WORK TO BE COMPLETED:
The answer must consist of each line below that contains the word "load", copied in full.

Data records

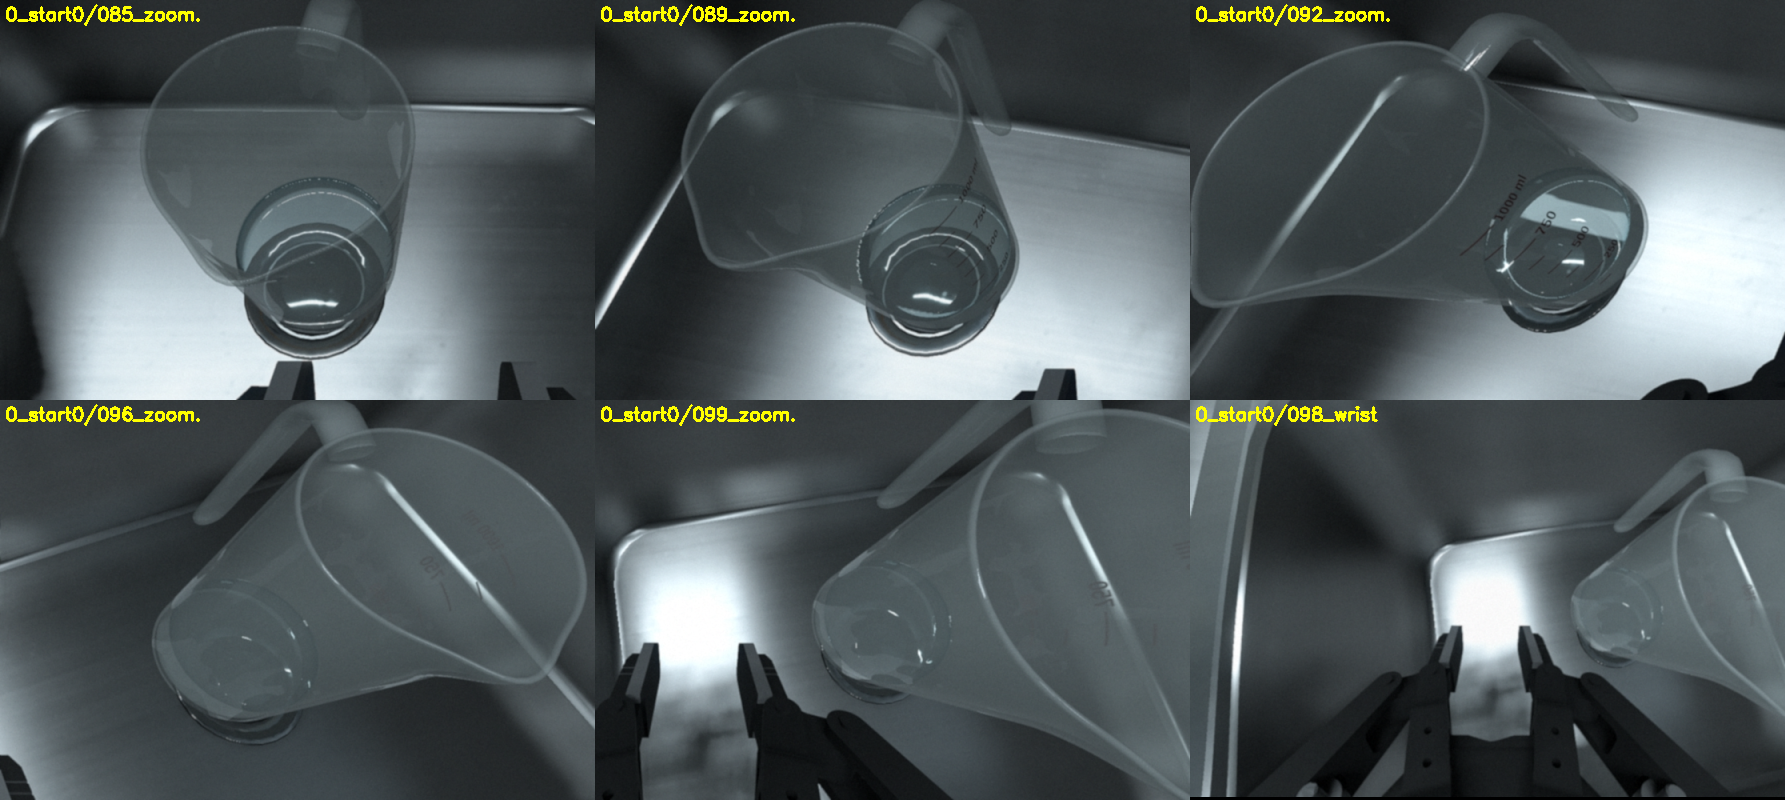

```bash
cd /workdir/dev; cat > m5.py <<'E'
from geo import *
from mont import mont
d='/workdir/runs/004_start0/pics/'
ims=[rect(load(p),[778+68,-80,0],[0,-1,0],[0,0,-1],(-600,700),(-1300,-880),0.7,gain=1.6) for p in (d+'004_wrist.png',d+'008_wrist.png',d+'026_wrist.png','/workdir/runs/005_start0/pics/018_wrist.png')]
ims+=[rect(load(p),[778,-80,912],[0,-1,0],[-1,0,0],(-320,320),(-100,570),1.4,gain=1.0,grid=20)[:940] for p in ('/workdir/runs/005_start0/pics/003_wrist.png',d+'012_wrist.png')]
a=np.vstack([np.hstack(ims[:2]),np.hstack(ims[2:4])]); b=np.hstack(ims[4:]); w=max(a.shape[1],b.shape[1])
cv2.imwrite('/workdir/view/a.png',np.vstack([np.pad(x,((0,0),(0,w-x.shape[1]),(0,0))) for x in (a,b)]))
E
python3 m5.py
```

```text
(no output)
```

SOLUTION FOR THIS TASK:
ims=[rect(load(p),[778+68,-80,0],[0,-1,0],[0,0,-1],(-600,700),(-1300,-880),0.7,gain=1.6) for p in (d+'004_wrist.png',d+'008_wrist.png',d+'026_wrist.png','/workdir/runs/005_start0/pics/018_wrist.png')]
ims+=[rect(load(p),[778,-80,912],[0,-1,0],[-1,0,0],(-320,320),(-100,570),1.4,gain=1.0,grid=20)[:940] for p in ('/workdir/runs/005_start0/pics/003_wrist.png',d+'012_wrist.png')]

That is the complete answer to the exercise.